Wycieczka z apką

Marcin Owczarczyk
Marcin Owczarczyk pomysłodawca Wycieczkomatu / Fot. Materiały prasowe
Wycieczkomat jest superbohaterem uczniów i nauczycieli. Marcin Owczarczyk stworzył genialne rozwiązanie technologiczne wskrzeszające podupadły rynek wycieczek szkolnych.
ARTYKUŁ BEZPŁATNY

z miesięcznika „My Company Polska”, wydanie 11/2024 (110)

Zyskaj dostęp do bazy artykułów z „My Company Polska” Zamów teraz!

Beztroskie chwile na szkolnych wycieczkach niejednokrotnie stają się najlepszymi wspomnieniami okresu edukacji. Niestety, wielu polskich uczniów prawie nie zaznaje tej odskoczni od szkolnej rzeczywistości. Na szczęście to się właśnie zmienia za sprawą polskiej firmy Wycieczkomat. Startup dostrzegł niszę w miejscu, gdzie państwo zostawiło nauczycieli i uczniów samych sobie. I świetnie ją wypełnia, czego dowodzi wzrost wykupionych wyjazdów z 15 do 200 zaledwie w ciągu dwóch lat. Za sukcesem stoi Marcin Owczarczyk, CEO startupu.

Przedsiębiorca od najmłodszych lat

Marcin, rocznik 1990, duszę przedsiębiorcy dostaje w genach. Jego rodzice prowadzą sklep w Halinowie pod Warszawą. Chłopak już od najmłodszych lat angażuje się w rodzinny biznes: wstaje nad ranem, jeździ po towar z ojcem, pomaga w układaniu go na półkach. Z wiekiem przejmuje część obowiązków rodziców, niekiedy zastępując ich za ladą. Inicjuje nawet sprzedaż artykułów spożywczych online przez domenę bezkolejek.pl, którą podarowuje rodzicom w ramach świątecznego prezentu.

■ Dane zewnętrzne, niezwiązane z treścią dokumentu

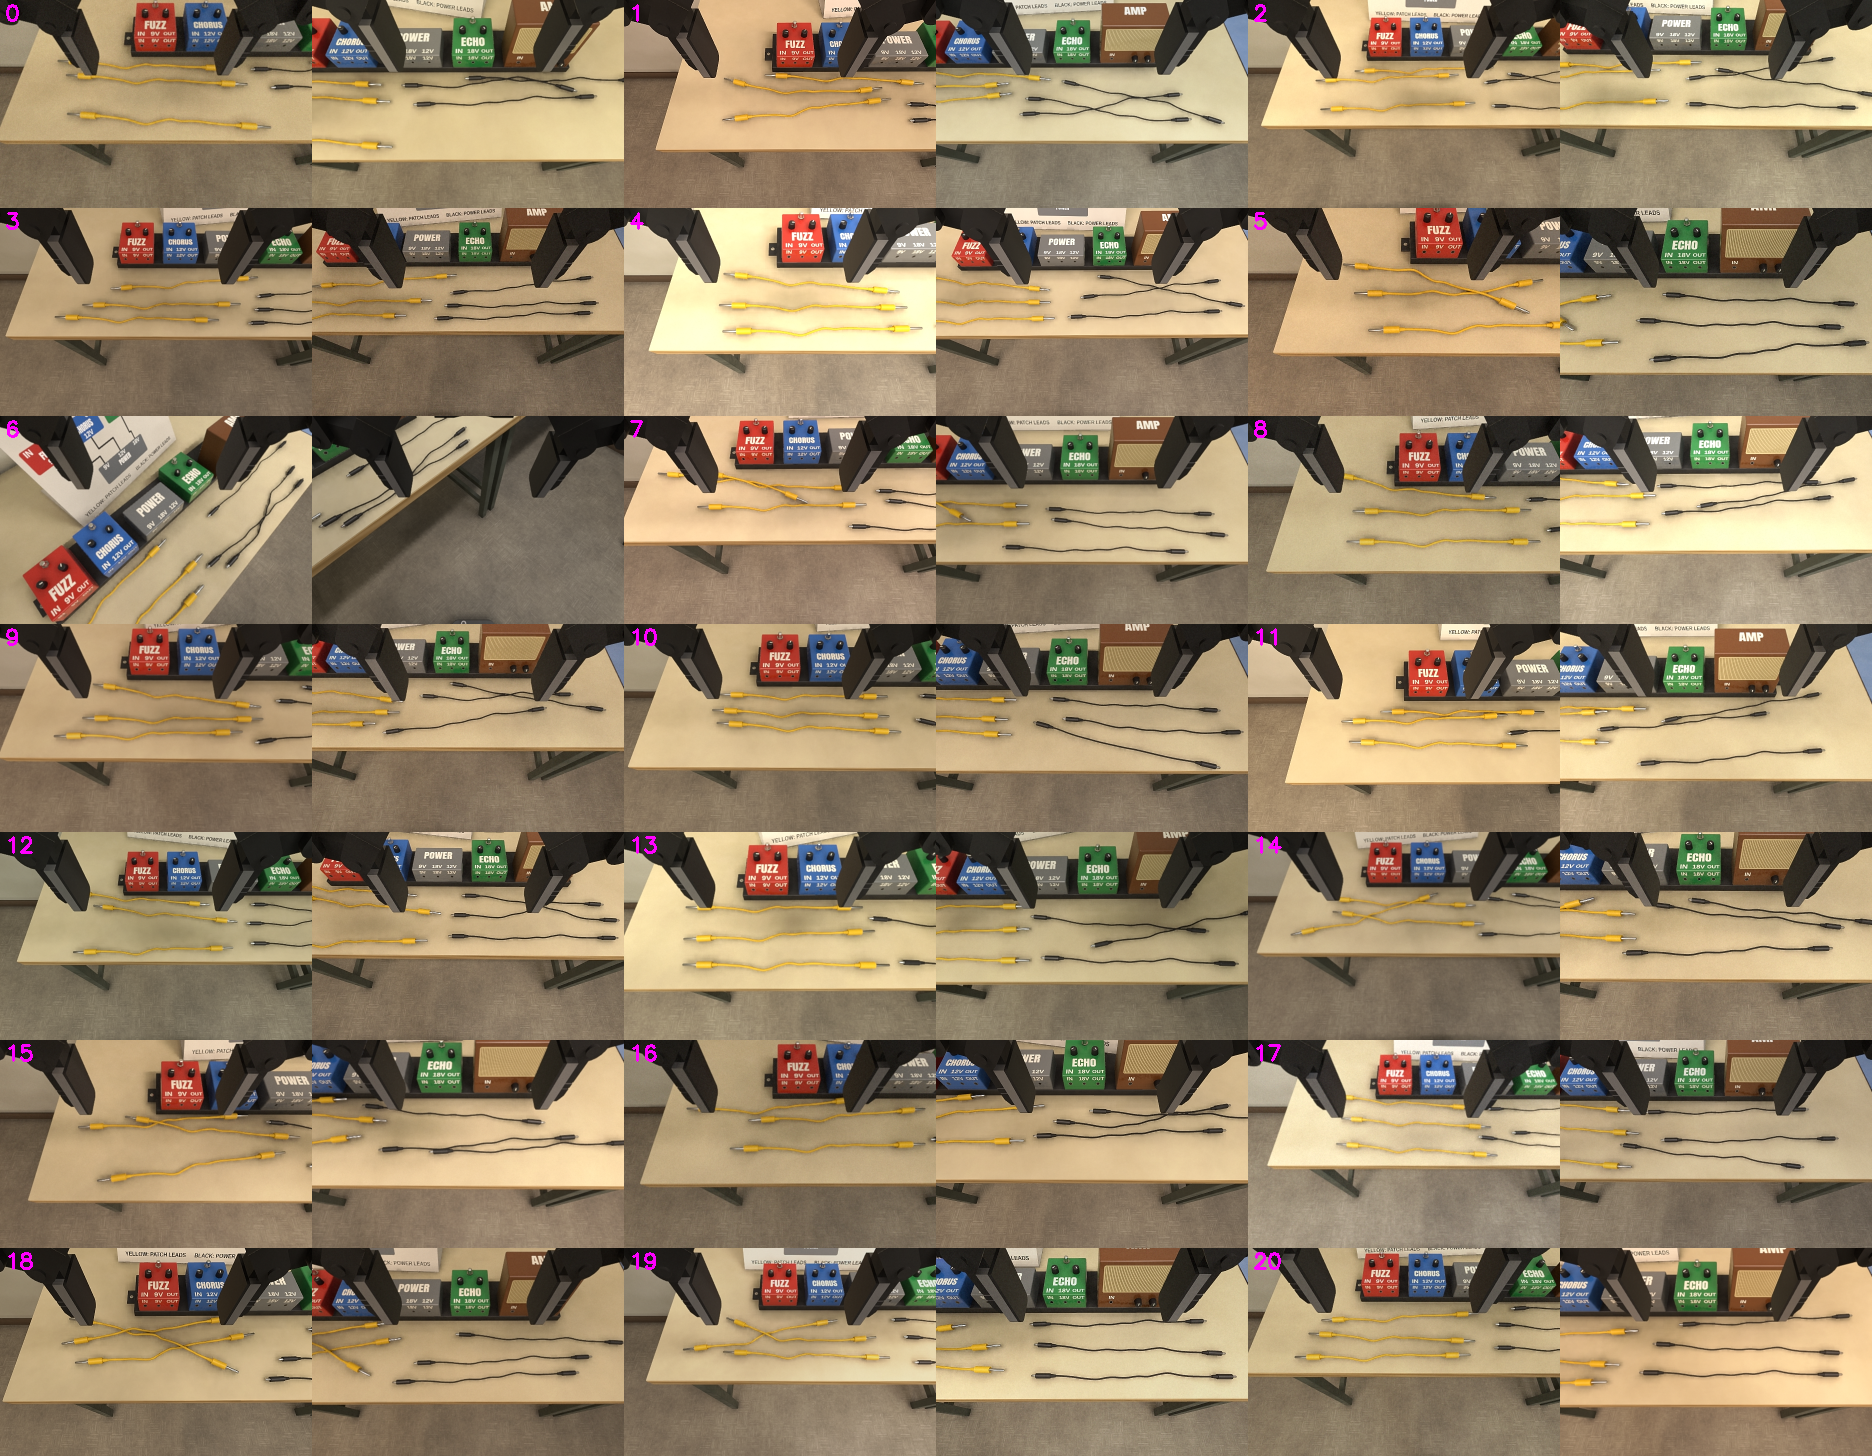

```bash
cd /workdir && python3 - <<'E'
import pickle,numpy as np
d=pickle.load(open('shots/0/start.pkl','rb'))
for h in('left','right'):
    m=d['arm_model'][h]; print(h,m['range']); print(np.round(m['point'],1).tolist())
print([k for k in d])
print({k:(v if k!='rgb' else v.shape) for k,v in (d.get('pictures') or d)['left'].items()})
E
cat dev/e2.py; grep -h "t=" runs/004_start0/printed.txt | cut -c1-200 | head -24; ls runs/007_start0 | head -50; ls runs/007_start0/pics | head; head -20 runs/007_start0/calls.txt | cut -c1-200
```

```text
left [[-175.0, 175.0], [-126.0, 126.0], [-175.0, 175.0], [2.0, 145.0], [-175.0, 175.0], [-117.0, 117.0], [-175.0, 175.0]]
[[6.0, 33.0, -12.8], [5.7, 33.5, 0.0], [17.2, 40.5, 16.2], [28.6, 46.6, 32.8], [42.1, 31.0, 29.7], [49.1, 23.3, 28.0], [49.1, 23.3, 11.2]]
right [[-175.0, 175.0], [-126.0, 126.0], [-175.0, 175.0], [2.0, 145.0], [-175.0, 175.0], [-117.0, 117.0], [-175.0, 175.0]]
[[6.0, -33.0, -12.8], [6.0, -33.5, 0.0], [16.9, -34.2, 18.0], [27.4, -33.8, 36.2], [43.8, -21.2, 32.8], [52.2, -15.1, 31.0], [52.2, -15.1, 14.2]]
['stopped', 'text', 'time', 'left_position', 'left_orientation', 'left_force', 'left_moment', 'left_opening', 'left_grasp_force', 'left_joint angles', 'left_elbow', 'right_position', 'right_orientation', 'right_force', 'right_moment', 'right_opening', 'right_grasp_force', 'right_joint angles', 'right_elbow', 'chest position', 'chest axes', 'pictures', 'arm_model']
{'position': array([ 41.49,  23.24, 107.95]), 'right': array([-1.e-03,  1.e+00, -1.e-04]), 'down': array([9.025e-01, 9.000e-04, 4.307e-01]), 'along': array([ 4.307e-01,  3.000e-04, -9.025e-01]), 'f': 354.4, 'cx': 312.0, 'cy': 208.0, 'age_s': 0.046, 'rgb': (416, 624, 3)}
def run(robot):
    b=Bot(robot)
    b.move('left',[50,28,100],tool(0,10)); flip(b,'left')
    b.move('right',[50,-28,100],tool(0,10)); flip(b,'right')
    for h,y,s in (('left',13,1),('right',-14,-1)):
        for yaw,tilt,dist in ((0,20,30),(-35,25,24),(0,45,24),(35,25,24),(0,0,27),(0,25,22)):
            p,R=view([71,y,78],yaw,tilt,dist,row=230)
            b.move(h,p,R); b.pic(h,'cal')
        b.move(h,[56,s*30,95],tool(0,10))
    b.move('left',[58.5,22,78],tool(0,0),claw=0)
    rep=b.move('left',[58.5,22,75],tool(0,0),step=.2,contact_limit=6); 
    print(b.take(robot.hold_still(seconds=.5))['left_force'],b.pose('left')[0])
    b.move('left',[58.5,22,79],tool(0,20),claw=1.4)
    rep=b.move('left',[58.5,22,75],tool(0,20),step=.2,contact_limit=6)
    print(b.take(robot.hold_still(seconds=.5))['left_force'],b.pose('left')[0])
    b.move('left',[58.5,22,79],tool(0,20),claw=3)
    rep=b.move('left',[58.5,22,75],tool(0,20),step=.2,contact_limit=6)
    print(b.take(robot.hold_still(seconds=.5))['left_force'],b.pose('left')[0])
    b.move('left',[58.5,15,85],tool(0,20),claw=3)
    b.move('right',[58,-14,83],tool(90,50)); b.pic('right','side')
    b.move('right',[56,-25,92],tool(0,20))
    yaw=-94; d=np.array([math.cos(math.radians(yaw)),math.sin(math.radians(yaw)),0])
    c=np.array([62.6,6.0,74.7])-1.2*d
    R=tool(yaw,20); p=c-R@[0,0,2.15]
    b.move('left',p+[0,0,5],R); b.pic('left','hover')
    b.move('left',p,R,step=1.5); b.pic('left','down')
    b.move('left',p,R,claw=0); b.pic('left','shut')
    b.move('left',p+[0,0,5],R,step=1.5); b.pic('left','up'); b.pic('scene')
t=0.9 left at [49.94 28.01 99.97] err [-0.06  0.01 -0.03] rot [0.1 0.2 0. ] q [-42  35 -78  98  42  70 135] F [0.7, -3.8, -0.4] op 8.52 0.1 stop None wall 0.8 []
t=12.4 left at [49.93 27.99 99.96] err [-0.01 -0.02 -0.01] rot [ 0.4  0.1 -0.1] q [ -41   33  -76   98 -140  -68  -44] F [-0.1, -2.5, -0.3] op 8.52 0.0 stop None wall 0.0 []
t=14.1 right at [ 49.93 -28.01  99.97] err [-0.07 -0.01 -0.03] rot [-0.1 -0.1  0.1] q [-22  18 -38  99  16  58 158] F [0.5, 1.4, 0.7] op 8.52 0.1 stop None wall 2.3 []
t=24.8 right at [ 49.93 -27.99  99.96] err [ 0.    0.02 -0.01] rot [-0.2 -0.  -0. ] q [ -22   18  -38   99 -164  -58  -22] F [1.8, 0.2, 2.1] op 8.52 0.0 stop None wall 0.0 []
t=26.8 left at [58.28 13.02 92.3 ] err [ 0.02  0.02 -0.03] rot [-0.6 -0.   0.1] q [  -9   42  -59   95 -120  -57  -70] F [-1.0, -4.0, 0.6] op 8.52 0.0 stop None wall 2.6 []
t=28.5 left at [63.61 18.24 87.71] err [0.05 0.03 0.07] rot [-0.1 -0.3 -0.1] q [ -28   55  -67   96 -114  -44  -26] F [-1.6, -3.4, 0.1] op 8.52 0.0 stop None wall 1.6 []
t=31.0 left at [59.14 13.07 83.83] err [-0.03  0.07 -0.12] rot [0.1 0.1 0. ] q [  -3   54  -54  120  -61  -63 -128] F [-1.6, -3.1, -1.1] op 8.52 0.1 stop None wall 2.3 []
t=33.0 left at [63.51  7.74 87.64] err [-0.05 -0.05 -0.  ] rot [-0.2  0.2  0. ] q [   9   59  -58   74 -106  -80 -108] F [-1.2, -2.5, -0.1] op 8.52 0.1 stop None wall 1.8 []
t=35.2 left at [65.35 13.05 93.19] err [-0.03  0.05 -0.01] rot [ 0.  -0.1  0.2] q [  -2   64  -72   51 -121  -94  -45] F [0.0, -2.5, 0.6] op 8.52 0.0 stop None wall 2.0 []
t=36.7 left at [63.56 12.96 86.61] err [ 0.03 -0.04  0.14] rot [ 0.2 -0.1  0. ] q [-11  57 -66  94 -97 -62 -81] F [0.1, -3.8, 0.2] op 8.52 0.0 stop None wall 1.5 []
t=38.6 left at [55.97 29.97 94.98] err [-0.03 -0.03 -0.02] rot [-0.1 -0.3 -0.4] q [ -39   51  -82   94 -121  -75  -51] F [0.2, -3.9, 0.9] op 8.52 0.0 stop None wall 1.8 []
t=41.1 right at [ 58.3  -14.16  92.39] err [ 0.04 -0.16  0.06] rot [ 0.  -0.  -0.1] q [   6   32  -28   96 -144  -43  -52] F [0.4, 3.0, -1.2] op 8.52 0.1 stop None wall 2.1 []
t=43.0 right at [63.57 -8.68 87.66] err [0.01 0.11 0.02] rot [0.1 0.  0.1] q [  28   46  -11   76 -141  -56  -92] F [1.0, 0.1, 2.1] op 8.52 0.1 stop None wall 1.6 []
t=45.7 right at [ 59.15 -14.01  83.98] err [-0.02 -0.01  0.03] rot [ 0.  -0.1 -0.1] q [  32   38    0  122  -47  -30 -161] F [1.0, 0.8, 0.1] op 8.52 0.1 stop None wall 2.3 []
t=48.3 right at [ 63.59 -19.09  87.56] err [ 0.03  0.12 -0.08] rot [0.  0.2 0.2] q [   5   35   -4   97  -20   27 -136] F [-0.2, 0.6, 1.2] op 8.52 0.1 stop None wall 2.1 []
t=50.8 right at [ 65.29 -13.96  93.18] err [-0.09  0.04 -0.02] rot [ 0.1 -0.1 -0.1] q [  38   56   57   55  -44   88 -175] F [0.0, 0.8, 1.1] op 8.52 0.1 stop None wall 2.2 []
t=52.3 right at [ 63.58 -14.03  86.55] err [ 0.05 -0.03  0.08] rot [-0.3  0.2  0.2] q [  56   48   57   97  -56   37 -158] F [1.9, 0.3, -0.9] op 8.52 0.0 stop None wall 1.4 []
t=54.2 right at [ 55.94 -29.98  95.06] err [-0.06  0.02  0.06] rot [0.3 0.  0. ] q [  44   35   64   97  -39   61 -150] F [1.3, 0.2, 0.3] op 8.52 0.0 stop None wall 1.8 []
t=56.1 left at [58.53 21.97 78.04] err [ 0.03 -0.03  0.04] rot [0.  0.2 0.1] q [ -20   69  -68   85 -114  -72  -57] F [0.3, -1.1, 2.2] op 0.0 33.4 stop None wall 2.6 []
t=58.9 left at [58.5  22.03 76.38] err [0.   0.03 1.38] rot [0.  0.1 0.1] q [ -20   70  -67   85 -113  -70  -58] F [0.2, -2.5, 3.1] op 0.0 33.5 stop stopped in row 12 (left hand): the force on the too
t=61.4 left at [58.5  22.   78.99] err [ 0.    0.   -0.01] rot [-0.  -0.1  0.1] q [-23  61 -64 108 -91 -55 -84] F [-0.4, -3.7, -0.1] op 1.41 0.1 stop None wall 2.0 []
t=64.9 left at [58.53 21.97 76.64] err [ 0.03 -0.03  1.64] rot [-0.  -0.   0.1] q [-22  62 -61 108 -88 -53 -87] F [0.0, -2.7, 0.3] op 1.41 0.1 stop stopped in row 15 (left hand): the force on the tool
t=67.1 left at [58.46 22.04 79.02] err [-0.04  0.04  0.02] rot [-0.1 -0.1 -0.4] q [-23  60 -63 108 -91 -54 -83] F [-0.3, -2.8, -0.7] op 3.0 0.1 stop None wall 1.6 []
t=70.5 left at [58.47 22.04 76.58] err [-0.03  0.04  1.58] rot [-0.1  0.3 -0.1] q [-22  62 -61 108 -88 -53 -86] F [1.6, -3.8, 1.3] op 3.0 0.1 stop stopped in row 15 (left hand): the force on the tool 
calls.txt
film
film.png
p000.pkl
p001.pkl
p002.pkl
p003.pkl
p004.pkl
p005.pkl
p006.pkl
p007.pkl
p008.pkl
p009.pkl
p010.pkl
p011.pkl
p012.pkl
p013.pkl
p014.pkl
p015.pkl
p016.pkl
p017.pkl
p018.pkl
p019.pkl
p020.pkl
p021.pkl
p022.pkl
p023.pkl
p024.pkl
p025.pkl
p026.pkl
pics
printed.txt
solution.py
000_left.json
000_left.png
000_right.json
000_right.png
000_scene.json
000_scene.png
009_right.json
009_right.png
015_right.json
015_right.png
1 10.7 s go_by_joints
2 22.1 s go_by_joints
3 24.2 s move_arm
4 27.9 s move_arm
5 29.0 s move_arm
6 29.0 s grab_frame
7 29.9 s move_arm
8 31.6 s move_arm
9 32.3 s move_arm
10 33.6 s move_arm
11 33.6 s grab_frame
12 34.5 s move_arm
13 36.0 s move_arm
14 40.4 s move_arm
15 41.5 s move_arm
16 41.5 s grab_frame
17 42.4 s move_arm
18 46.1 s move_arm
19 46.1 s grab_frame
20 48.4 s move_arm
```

Pierwszą firmę zakłada już w wieku 17 lat razem z bratem i dwoma kumplami. Przyczyną jest chęć zarobienia na uprawianie nietaniej pasji: paintballu. - Otworzyliśmy pole paintbollowe na działce dziadka. Zbieraliśmy opony, deski, zrobiliśmy przeszkody. Załatwiliśmy nawet koparkę, żeby zrobiła nam okopy. Na sprzęt z paintballowy pożyczyliśmy od dziadka – wszystko się zwróciło. Może nie był to biznes w skali makro, ale mogliśmy za darmo uprawiać ulubiony sport i nawet kilka razy do roku jeździliśmy na międzynarodowe turnieje za granicę! – wyjaśnia Owczarczyk.

W trakcie studiów ekonomicznych na Politechnice Warszawskiej otwiera pierwsze gastro: lokal z kurczakami z rożna „Kura do biura”. Model biznesowy świetnie oddajenazwa knajpy. Prosty pomysł i dobre wykonanie gwarantują mu awans do wyższej ligi. Z odłożonych środków otwiera lokal A’propos Bistro, której założeniem jest serwowanie oferty lunchowej, organizacja eventów i catering dietetyczny. - To wszystko dobrze działało, pracowaliśmy na trzy zmiany, ale zaczynało nam brakować miejsca, żeby realizować wszystkie pomysły. Na szczęście tatę miałem jako wspólnika. W końcu to on uczył mnie podstaw przedsiębiorczości – wspomina Marcin.

Biznesowe Lego

Na tamtym etapie rozhulana firma działa praktycznie 24 godziny na dobę. W dzień kuchnia i ogarnianie biznesu, wieczorem eventy, a nocą produkcja i rozwożenie posiłków w ramach cateringu. Udaje się obsługiwać wydarzenia z listą gości sięgającą tysiąca osób. Pracy jest na tyle dużo, że Marcin zaczyna czuć wypalenie. Knajpę zostawia do zarządzania tacie. Sam szuka branży, gdzie rozwój jest łatwiej osiągalny, a jego pomysłowość można szybciej zmonetyzować. Pewnego dnia, tuż przed kolejną rozmową o pracę, dostaje telefon od ojca z prośbą o pomoc w restauracji.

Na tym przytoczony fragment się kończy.